Le mouvement Kifaya est monté d’un cran dans son opposition au régime du Président égyptien, Hosni Moubarak. Il vient de publier un rapport retentissant osant citer des noms et fournir des informations détaillées sur la corruption au sein de la direction du pays. Rien, dans la longue histoire de l’Egypte, n’a jamais égalé ce lavage de linge sale en public.

L’action de Kifaya, particulièrement audacieuse, intervient au moment où le gouvernement prend des mesures sévères pour préparer la succession de Gamal, le fils de Moubarak. A titre d’exemple, une loi récente prévoit de punir tous ceux qui répandraient la rumeur que Gamal serait le prochain président.

La corruption en Egypte, comme dans les autres pays arabes, est si répandue qu’elle entrave véritablement les progrès économiques, l’amélioration du niveau de vie, la liberté des médias, l’indépendance des tribunaux et la démocratie. L’élite politique égyptienne, qui redoute d’être critiquée par les médias, battue au cours d’élections régulières, voire même emprisonnée, préfère le régime existant et s’oppose à toute réforme de poids.
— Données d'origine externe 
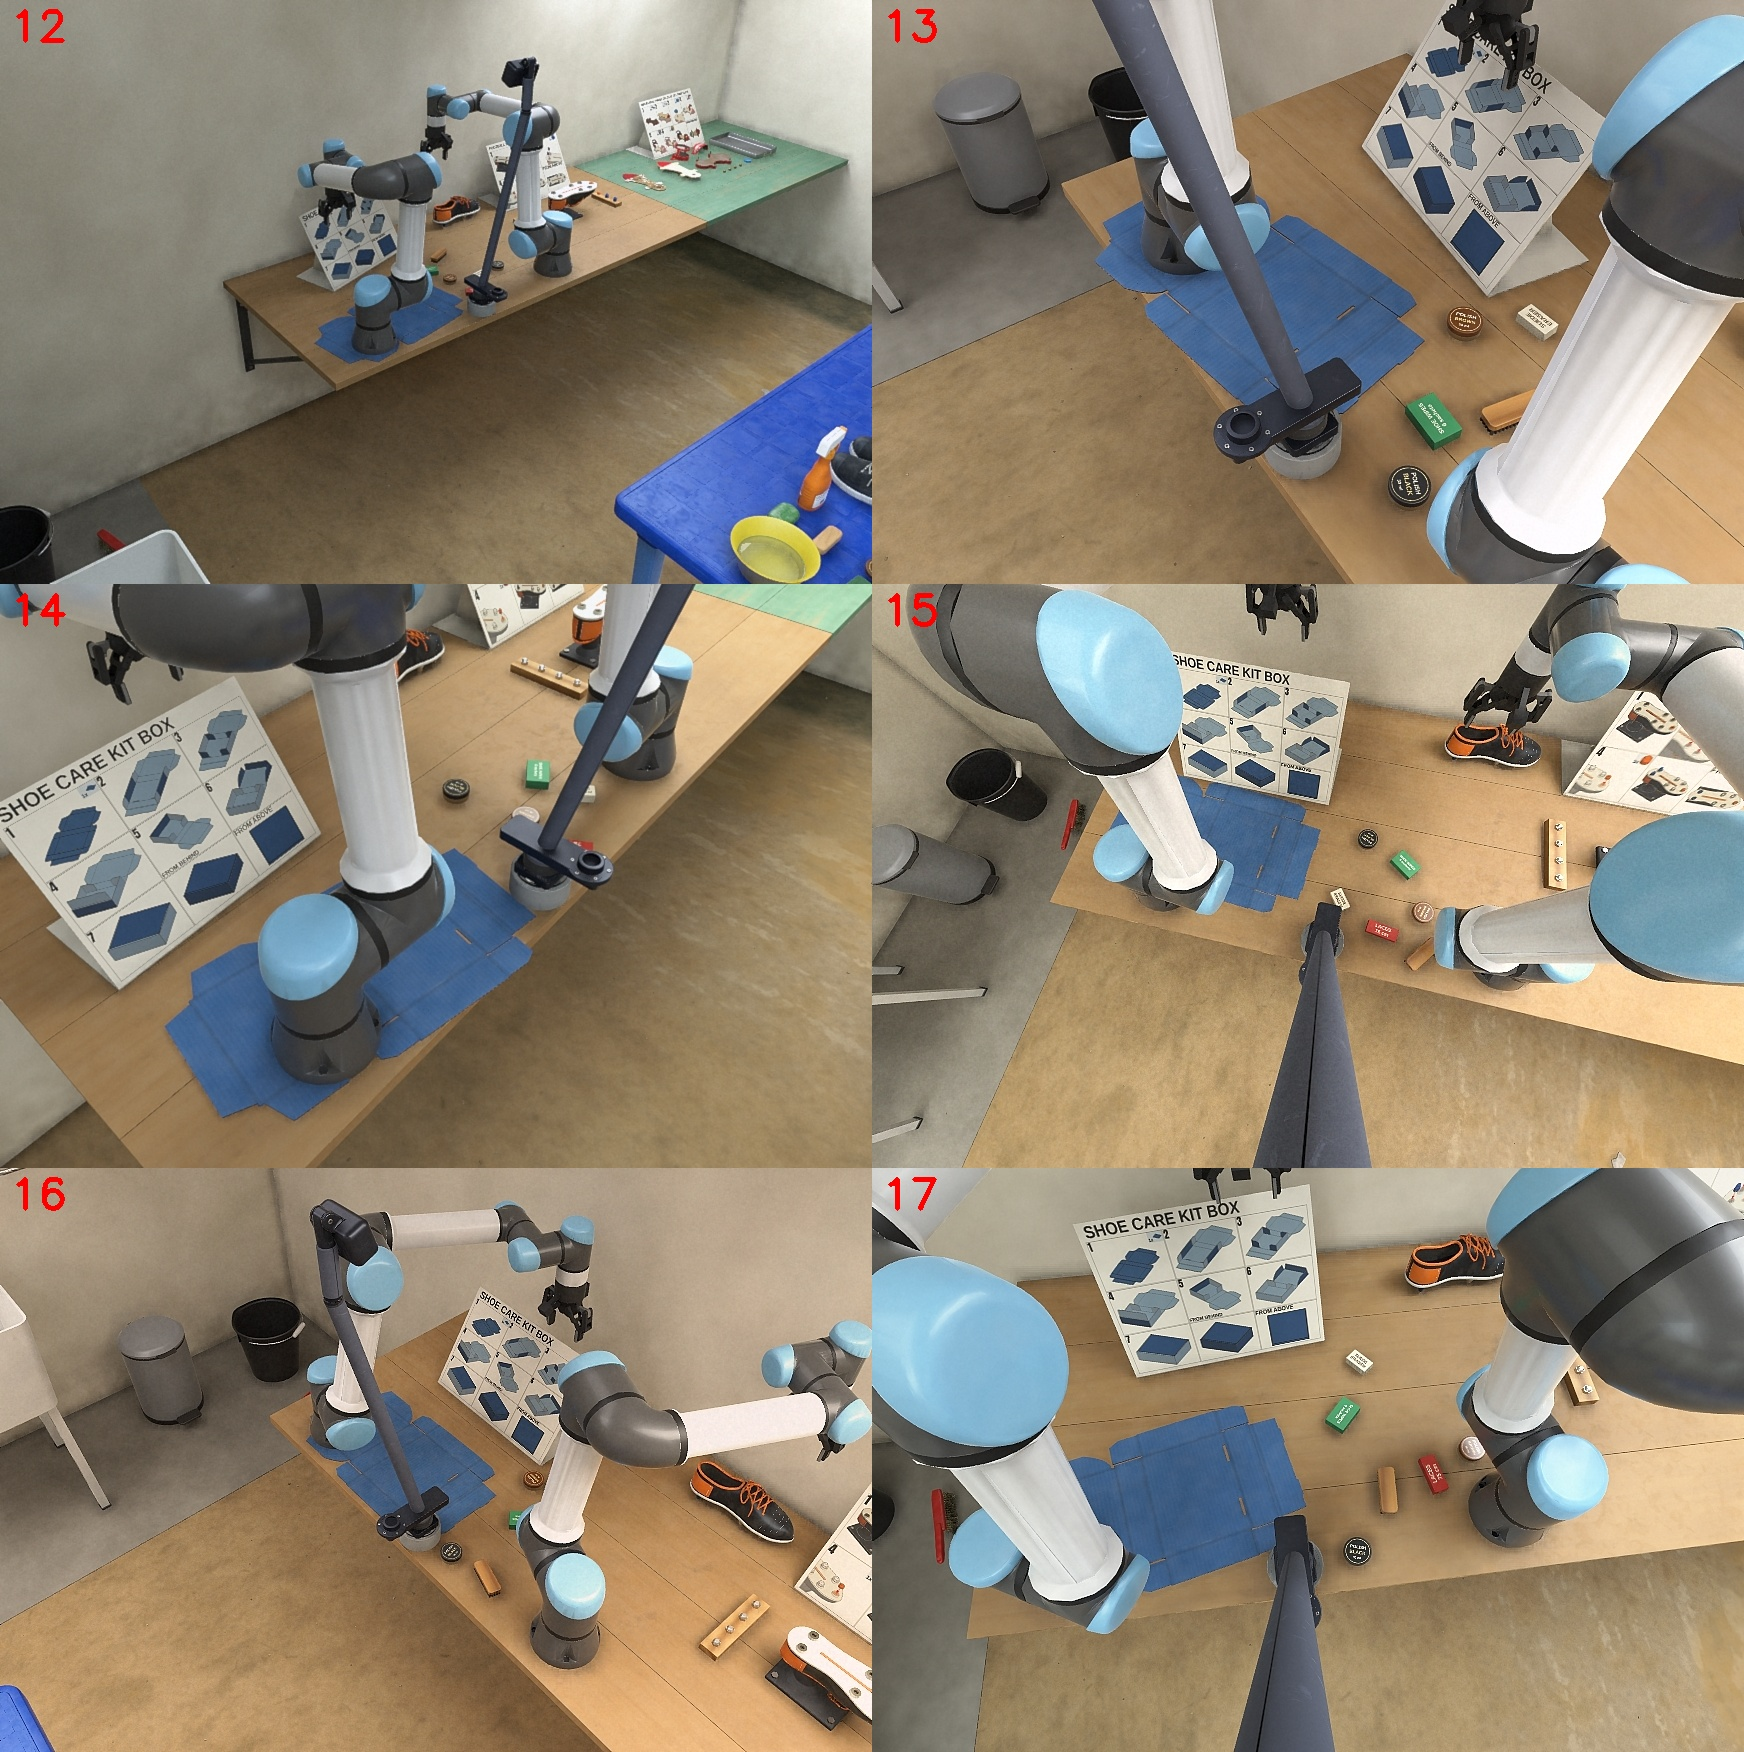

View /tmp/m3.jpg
Il s’agit d’un des thèmes principaux du rapport intitulé : Corruption in Egypt: A Black Cloud That Never Passes (« La corruption en Egypte : un gros nuage noir qui refuse de passer »). Il en ressort que tant que le système sera corrompu par le haut, et tant que le seul moyen pour la population de traiter avec le gouvernement sera de recourir à la corruption, l’inaction prévaudra et les gens continueront à se tromper les uns les autres.